For those who haven't heard, it's a British "docu-drama" - a documentary using professional actors to recreate the events, interspersed by "talking head" narration by the real participants, Joe Simpson and Simon Yates. A very few reviewers found the narration to be boring, but most, like me, seemed to have been impressed by the contrast between the "stiff upper lip" of the interviews with the actual re-enactments (Simpson bawling his eyes out and screaming obscenities at the mountain as he lay dying at the bottom of the crevasse, followed by him sitting in the interview room and saying matter-of-factly "I thought I'd be stronger than that.")

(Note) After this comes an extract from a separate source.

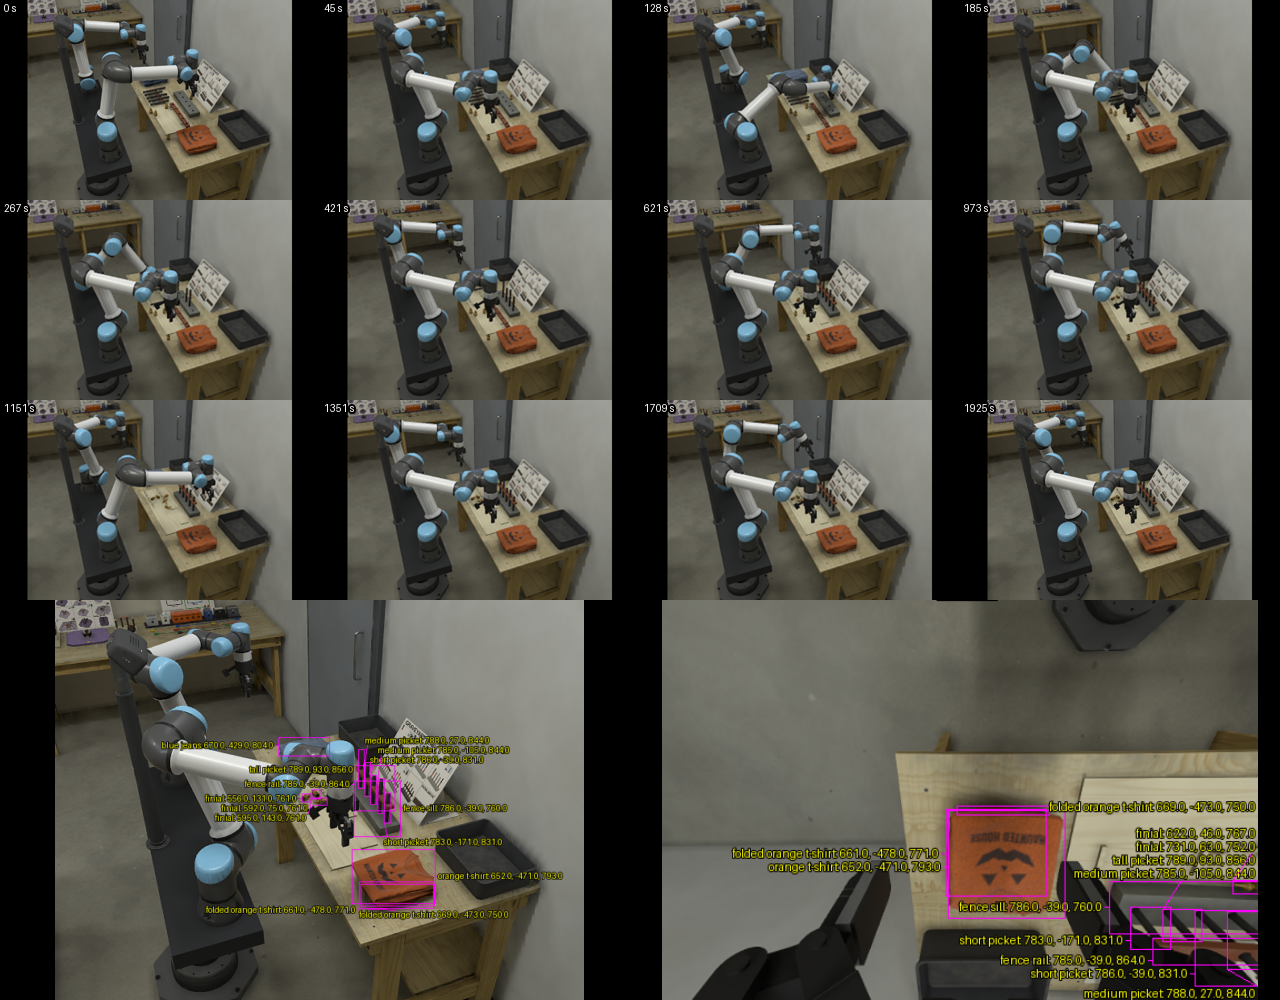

For those who really don't know what I'm talking about, "Touching the Void" is one of the case studies in Laurence Gonzales's book "Deep Survival". Joe Simpson and his climbing partner, Simon Yates, were attempting a very risky climb of a remote mountain in Peru called Siula Grande, in 1985; on the descent, Simpson fell and shattered his right leg below the knee, at an altitude of 19,000 feet. Yates attempted to rescue him, but was eventually forced to cut the rope and leave him for dead. Against all odds, Simpson spent the next three days - hypothermic, frostbitten, starving, dehydrated and in excruciating pain - crawling down off the mountain and back to his base camp

Of course, you can argue - as some of us did with Aron Ralston - that they were taking unreasonable risks and insufficient precautions. But - like Ralston, IMO - they were fully aware of the risks and were prepared to accept them.

Anyway, my vote is - if you get a chance, go and see this movie. It was well worth the money to me.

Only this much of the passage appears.